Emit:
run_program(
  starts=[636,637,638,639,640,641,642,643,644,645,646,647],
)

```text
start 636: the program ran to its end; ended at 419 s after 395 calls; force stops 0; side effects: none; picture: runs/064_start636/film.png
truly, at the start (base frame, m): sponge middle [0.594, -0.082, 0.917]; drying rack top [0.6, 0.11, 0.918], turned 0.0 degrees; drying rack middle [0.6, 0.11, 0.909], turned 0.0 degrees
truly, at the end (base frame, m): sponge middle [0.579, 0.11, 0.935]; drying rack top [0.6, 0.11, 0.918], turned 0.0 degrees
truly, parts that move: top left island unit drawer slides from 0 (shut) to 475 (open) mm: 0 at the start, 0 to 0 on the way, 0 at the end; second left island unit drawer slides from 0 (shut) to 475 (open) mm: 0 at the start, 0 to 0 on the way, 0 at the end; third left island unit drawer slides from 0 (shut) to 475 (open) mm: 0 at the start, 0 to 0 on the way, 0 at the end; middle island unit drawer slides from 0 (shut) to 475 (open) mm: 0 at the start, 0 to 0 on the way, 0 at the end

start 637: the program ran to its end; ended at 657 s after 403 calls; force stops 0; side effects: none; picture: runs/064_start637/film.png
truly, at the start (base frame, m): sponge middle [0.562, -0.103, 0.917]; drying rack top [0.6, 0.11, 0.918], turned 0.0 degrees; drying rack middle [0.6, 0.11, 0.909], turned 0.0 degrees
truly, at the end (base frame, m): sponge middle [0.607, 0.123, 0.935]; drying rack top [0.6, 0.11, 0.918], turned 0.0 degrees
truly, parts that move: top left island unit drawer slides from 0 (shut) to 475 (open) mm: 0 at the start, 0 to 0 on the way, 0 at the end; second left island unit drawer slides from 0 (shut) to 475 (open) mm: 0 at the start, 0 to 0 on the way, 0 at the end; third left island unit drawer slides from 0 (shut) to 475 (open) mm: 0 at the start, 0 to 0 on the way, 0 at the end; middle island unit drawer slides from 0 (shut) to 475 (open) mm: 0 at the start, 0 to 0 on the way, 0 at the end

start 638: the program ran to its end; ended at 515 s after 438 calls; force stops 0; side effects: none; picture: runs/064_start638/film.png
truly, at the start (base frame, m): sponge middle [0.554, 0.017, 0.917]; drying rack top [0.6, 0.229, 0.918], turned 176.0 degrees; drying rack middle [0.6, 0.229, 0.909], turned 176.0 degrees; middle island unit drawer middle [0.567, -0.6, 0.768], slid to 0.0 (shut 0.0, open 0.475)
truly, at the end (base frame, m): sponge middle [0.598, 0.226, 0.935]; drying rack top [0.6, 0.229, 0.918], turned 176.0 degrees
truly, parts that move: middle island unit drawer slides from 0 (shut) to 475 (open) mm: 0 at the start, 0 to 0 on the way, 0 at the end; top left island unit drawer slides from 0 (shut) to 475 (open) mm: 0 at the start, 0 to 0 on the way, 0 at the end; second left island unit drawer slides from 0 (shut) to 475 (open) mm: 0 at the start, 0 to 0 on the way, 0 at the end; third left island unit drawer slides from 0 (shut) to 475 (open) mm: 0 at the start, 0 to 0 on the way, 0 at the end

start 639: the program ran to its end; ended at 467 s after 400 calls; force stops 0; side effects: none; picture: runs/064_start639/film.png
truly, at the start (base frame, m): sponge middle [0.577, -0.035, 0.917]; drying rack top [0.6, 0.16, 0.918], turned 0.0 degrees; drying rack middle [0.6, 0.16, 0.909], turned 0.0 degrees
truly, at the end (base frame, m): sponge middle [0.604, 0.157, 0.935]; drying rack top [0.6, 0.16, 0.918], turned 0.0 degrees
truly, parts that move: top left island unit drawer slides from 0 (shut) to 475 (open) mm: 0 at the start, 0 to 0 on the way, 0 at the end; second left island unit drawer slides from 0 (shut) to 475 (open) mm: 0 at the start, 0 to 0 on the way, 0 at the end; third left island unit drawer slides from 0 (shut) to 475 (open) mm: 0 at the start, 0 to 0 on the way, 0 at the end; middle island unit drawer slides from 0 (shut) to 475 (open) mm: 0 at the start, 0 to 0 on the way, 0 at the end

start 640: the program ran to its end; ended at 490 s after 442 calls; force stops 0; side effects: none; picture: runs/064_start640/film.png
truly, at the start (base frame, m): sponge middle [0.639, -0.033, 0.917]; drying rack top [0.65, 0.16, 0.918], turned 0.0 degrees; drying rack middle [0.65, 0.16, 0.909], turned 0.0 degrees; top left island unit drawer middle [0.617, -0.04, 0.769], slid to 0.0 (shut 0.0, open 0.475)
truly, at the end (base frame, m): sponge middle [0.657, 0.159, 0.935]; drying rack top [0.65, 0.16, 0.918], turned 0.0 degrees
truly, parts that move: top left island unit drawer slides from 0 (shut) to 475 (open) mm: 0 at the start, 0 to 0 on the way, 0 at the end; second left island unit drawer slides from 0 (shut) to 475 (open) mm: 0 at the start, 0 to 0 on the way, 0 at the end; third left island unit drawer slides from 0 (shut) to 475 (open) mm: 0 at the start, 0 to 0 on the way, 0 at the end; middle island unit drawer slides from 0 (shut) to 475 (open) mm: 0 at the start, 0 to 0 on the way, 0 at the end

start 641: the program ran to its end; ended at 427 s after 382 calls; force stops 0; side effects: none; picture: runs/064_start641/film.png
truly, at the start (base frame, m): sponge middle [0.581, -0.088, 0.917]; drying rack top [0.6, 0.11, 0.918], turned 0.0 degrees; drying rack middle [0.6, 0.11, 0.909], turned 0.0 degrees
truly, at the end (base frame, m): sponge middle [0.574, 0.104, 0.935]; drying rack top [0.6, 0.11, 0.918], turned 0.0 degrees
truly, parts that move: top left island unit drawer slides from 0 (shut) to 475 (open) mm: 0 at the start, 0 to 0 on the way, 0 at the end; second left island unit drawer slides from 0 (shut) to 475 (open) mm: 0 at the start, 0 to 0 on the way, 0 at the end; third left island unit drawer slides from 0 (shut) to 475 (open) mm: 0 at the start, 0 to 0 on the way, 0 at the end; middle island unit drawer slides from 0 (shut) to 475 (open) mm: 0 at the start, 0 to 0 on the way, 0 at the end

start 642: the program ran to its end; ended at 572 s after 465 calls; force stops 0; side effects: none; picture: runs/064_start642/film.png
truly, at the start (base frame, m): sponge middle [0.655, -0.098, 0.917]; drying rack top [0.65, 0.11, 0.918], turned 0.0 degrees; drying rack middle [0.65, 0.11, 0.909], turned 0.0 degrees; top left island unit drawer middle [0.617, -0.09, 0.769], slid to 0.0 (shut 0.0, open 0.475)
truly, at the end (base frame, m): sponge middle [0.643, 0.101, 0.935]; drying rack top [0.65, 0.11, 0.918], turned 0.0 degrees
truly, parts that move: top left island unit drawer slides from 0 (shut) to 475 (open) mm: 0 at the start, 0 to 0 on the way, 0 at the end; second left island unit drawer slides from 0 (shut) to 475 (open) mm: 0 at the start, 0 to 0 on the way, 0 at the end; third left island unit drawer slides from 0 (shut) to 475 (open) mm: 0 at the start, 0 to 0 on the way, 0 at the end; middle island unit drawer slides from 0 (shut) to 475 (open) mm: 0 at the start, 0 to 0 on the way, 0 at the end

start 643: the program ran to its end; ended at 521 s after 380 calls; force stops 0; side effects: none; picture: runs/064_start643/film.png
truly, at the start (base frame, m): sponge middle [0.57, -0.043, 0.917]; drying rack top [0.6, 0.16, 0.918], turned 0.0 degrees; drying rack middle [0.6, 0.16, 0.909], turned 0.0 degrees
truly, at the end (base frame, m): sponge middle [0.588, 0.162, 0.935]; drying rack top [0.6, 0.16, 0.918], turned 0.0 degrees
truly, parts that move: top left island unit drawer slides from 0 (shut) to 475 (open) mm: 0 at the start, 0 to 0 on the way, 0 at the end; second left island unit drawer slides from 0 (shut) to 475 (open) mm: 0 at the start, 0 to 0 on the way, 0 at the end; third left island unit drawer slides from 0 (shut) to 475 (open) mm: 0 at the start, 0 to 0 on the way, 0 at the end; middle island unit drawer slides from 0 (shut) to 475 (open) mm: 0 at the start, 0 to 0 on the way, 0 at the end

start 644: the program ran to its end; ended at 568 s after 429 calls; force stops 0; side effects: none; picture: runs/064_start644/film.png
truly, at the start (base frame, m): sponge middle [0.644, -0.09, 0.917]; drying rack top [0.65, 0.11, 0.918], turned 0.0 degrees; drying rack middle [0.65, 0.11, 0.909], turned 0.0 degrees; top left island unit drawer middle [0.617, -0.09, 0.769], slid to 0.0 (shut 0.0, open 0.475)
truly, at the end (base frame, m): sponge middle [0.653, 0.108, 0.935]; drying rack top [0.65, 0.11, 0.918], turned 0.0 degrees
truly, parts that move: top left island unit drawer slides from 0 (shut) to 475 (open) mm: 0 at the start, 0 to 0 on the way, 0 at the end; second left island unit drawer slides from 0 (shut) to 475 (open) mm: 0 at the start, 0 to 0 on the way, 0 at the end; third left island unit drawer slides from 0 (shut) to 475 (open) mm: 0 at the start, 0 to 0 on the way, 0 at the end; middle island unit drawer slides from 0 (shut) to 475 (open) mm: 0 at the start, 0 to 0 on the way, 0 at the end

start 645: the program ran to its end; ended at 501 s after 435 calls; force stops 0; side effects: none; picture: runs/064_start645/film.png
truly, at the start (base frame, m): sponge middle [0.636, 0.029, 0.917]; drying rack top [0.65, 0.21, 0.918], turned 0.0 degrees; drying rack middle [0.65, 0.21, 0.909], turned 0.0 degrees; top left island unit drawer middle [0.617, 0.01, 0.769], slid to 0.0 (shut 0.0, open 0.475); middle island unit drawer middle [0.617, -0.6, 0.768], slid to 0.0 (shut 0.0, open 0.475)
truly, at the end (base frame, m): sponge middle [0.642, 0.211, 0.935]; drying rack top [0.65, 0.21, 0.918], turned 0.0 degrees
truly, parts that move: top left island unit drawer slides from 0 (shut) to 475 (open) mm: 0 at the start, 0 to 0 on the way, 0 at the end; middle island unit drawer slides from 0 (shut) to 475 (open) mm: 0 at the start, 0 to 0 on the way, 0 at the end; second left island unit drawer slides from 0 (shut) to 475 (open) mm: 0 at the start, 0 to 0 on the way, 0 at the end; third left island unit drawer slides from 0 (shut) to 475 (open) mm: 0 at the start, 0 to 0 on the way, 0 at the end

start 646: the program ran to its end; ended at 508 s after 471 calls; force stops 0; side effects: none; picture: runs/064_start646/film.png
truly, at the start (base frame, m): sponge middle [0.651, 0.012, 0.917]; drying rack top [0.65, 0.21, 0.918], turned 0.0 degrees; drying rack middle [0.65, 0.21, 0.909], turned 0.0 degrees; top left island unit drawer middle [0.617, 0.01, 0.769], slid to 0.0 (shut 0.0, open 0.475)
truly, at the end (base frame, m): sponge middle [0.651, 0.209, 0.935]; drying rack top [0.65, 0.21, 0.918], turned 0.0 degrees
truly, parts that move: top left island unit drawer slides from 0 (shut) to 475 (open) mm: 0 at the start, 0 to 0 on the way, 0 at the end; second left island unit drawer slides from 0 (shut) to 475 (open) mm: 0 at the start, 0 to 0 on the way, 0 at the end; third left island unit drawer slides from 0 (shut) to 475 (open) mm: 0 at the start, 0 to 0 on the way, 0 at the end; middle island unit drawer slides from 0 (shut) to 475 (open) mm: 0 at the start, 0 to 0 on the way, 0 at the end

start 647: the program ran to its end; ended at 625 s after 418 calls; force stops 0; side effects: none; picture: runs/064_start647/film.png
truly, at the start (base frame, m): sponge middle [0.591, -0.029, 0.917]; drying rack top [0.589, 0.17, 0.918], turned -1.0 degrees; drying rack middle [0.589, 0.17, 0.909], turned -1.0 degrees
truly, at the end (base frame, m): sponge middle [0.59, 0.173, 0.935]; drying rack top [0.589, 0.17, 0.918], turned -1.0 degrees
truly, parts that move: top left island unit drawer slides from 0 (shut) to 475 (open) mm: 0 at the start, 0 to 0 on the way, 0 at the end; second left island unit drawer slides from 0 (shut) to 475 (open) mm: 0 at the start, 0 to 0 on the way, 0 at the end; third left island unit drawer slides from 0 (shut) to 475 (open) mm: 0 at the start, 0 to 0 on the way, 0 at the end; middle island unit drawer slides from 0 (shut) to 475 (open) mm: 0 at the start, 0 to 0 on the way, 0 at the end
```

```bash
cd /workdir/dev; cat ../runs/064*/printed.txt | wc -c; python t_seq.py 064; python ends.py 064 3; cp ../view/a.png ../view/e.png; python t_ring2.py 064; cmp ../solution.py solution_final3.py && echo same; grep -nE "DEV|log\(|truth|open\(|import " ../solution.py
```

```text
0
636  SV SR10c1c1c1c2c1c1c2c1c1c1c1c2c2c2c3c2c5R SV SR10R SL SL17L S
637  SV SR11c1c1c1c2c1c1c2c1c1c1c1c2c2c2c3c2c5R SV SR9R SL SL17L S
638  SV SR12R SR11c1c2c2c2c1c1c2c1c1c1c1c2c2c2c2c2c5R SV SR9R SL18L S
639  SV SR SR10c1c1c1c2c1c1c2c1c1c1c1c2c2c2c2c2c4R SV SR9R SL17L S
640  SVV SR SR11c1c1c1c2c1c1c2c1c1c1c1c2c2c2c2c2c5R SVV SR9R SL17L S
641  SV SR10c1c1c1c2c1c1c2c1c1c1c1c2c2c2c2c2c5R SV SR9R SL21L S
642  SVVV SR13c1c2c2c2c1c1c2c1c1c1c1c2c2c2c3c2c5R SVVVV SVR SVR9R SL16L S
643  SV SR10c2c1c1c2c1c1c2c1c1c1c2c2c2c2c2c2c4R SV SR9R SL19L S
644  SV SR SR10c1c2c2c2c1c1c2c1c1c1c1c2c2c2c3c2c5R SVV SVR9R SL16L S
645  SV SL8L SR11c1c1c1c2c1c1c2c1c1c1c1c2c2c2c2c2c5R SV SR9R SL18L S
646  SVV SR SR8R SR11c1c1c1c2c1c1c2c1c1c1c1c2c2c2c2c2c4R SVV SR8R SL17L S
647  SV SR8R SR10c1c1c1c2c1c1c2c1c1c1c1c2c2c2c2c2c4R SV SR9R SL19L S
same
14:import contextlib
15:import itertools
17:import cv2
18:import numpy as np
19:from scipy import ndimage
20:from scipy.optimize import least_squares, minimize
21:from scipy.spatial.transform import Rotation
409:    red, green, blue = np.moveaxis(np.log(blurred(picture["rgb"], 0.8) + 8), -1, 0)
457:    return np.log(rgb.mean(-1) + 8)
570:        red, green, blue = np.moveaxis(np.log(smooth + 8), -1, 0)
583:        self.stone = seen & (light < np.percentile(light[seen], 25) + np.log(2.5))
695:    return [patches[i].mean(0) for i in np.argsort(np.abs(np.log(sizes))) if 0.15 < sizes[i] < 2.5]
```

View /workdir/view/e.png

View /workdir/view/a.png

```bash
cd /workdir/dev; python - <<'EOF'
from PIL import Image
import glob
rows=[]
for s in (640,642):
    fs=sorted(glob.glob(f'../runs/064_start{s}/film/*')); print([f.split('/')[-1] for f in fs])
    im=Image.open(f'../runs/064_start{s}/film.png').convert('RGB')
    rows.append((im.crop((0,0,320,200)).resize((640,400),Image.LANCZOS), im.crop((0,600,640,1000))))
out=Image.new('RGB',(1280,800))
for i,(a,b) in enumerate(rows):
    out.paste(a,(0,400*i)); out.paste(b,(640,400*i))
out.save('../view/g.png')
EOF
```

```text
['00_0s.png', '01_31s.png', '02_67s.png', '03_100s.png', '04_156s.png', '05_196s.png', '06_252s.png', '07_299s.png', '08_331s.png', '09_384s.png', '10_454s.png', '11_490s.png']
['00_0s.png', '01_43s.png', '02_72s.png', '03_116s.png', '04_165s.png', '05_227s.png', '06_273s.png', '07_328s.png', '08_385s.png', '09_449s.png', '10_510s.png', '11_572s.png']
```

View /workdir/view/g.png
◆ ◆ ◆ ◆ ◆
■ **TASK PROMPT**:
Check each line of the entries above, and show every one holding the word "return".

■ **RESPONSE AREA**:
457:    return np.log(rgb.mean(-1) + 8)
695:    return [patches[i].mean(0) for i in np.argsort(np.abs(np.log(sizes))) if 0.15 < sizes[i] < 2.5]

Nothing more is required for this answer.